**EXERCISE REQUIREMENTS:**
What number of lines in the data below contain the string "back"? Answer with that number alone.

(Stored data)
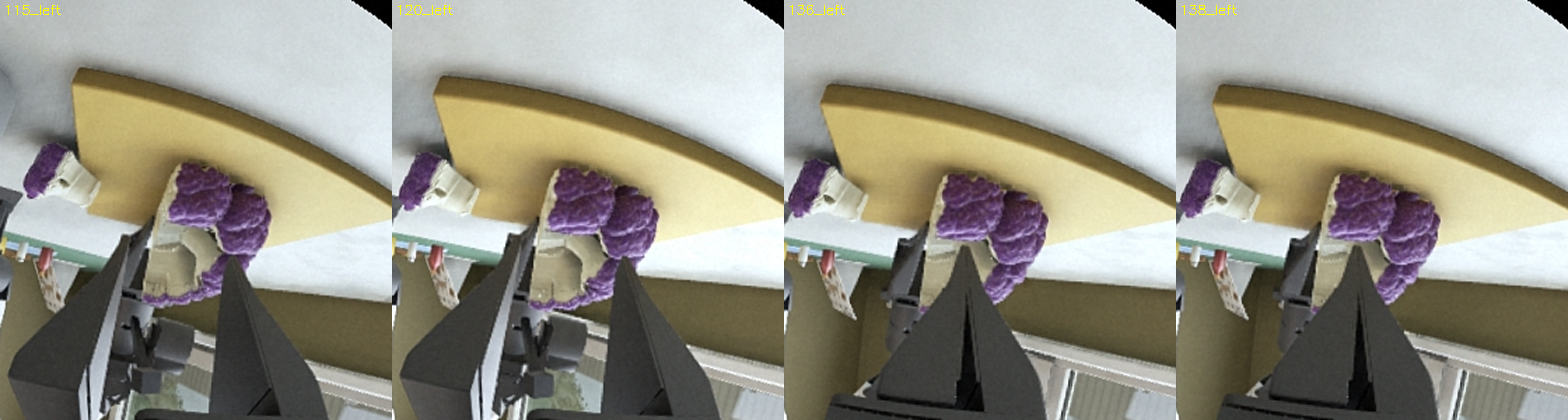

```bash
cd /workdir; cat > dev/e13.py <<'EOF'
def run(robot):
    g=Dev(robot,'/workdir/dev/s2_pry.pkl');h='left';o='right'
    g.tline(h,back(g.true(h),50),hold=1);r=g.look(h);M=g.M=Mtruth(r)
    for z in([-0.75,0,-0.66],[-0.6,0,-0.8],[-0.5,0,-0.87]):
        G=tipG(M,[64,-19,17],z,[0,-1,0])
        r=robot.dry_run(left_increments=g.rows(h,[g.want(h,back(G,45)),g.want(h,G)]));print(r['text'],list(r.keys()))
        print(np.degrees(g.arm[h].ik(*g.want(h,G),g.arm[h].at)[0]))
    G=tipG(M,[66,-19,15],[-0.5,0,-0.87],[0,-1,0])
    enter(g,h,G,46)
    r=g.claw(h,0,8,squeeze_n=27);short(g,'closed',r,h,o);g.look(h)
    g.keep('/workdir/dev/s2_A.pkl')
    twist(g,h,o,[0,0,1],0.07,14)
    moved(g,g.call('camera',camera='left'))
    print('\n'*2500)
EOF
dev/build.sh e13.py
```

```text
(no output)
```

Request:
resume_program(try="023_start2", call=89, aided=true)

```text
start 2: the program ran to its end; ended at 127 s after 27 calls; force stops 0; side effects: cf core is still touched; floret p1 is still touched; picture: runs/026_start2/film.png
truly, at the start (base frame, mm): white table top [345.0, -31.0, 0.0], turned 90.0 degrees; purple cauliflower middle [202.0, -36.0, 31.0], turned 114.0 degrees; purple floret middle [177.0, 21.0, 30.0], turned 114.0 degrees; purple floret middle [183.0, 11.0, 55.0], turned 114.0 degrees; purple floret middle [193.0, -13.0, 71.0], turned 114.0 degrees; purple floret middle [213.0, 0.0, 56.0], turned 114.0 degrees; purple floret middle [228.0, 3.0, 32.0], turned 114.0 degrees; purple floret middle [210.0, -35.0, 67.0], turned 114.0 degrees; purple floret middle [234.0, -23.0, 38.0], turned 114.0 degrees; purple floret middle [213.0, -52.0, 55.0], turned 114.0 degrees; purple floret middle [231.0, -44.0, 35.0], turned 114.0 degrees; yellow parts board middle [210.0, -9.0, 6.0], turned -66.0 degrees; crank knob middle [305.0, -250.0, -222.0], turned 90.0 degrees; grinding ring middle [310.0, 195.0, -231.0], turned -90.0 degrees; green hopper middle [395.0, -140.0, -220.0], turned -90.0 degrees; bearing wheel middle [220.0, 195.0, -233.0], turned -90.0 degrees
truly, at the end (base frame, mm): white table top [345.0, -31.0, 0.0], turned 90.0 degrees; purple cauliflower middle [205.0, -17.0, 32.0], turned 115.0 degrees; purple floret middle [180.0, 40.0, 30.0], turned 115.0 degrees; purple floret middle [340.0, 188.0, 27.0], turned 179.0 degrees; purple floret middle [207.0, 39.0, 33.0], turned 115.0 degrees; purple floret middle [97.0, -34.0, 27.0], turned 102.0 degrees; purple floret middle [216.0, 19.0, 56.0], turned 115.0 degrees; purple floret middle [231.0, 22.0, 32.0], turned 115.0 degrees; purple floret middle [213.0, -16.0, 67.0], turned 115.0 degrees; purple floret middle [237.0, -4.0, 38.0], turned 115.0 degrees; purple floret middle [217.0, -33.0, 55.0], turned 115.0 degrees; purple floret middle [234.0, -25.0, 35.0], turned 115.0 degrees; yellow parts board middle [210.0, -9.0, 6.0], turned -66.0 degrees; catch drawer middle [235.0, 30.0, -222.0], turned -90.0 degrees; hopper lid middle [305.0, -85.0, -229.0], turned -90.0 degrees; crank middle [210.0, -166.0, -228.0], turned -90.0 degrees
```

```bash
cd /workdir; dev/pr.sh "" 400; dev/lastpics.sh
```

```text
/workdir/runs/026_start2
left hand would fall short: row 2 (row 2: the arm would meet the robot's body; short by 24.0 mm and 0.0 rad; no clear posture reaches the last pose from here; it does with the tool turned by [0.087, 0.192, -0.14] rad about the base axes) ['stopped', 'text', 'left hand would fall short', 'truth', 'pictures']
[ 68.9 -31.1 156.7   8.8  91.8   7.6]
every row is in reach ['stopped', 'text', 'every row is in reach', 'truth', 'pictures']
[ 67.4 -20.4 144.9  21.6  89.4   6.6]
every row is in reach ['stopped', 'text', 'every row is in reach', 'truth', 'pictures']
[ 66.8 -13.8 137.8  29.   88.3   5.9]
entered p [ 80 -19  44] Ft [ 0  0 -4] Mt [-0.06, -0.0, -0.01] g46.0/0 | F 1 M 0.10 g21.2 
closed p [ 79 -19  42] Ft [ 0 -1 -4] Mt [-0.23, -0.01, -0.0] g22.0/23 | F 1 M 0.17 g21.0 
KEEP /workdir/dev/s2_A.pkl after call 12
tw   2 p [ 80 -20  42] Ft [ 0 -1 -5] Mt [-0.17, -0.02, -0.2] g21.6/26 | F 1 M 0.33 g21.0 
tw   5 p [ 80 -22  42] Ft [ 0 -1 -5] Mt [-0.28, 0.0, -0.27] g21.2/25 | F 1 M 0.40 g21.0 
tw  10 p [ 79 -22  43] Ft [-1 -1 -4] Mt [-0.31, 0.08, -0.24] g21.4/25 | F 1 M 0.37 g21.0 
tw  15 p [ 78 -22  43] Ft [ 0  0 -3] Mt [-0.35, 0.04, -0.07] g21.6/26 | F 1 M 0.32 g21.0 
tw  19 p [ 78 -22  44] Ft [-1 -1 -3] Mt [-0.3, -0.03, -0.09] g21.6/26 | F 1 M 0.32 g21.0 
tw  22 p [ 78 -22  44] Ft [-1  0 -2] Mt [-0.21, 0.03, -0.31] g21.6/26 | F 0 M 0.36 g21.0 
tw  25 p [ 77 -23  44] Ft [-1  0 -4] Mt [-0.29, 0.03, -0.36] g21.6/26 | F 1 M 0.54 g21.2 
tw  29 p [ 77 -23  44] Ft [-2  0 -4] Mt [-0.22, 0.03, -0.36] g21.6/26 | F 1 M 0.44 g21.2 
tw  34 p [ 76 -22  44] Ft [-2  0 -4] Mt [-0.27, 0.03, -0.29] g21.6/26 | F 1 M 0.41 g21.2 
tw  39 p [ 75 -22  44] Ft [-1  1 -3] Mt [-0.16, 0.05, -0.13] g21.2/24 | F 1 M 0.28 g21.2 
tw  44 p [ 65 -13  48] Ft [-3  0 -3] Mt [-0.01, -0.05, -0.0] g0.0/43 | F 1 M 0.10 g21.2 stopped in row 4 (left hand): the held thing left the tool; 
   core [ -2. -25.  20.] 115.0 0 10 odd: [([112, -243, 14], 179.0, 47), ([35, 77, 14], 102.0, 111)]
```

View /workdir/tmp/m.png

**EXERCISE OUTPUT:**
2